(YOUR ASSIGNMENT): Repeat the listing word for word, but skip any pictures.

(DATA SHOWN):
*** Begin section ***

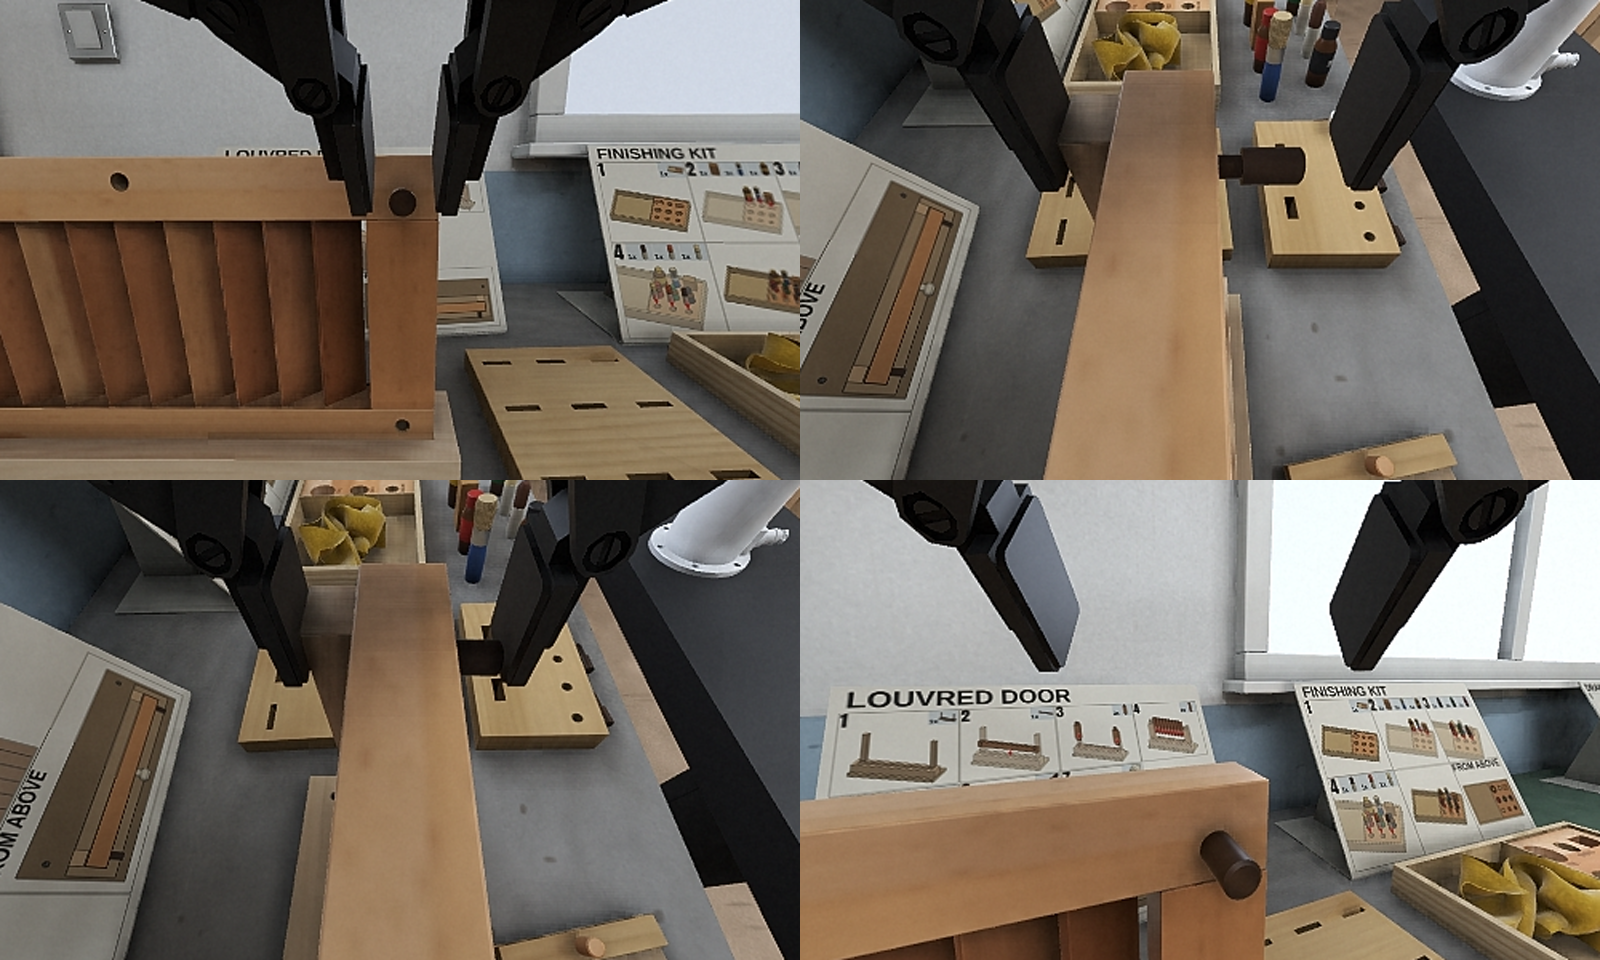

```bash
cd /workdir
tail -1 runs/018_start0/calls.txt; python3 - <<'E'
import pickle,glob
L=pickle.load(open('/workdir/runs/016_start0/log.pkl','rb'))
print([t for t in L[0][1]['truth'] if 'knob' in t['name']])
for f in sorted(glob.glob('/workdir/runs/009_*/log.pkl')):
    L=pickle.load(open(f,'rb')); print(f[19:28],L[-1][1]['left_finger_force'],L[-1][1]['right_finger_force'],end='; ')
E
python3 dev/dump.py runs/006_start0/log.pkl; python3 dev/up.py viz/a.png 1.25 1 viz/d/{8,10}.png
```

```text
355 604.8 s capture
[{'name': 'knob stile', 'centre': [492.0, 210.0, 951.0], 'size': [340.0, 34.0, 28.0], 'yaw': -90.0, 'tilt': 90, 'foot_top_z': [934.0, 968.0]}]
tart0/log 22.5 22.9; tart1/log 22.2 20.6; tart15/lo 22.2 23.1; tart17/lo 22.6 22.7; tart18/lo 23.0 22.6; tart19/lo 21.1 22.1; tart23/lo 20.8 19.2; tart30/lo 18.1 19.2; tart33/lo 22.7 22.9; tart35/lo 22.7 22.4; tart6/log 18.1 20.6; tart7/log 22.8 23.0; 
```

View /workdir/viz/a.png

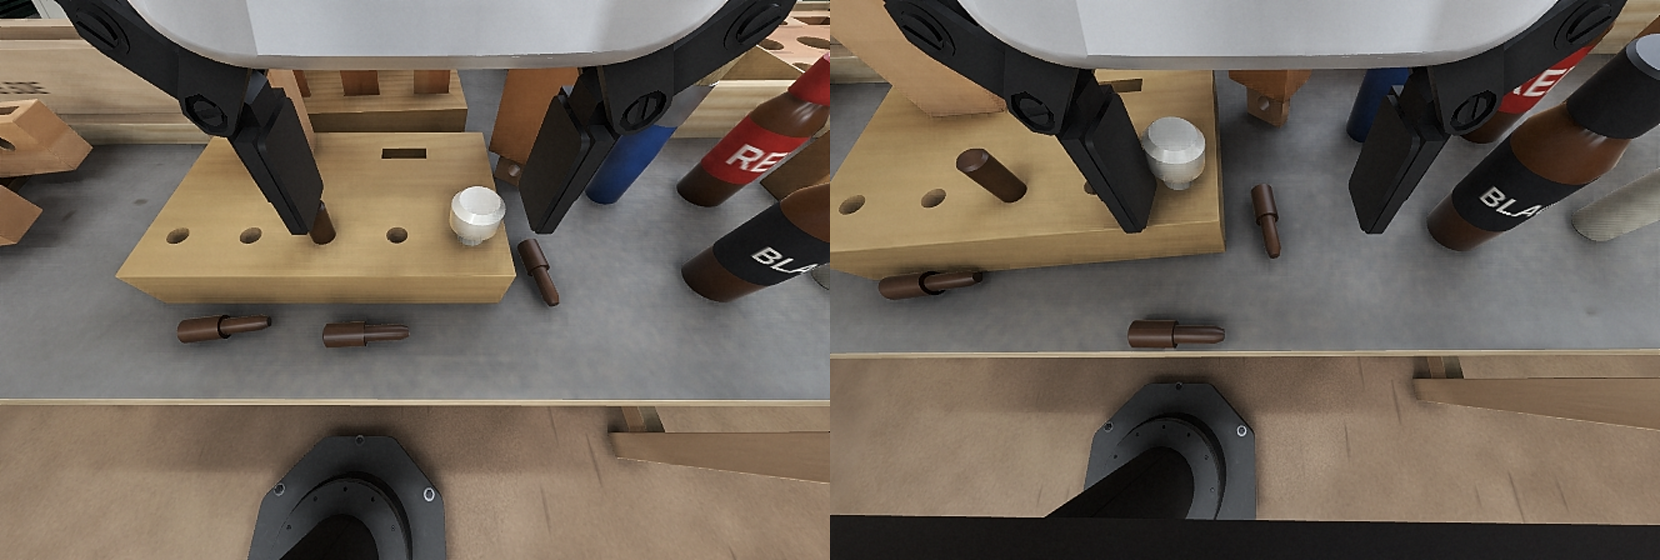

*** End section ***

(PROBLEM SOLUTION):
```bash
cd /workdir
tail -1 runs/018_start0/calls.txt; python3 - <<'E'
import pickle,glob
L=pickle.load(open('/workdir/runs/016_start0/log.pkl','rb'))
print([t for t in L[0][1]['truth'] if 'knob' in t['name']])
for f in sorted(glob.glob('/workdir/runs/009_*/log.pkl')):
    L=pickle.load(open(f,'rb')); print(f[19:28],L[-1][1]['left_finger_force'],L[-1][1]['right_finger_force'],end='; ')
E
python3 dev/dump.py runs/006_start0/log.pkl; python3 dev/up.py viz/a.png 1.25 1 viz/d/{8,10}.png
```

```text
355 604.8 s capture
[{'name': 'knob stile', 'centre': [492.0, 210.0, 951.0], 'size': [340.0, 34.0, 28.0], 'yaw': -90.0, 'tilt': 90, 'foot_top_z': [934.0, 968.0]}]
tart0/log 22.5 22.9; tart1/log 22.2 20.6; tart15/lo 22.2 23.1; tart17/lo 22.6 22.7; tart18/lo 23.0 22.6; tart19/lo 21.1 22.1; tart23/lo 20.8 19.2; tart30/lo 18.1 19.2; tart33/lo 22.7 22.9; tart35/lo 22.7 22.4; tart6/log 18.1 20.6; tart7/log 22.8 23.0; 
```

View /workdir/viz/a.png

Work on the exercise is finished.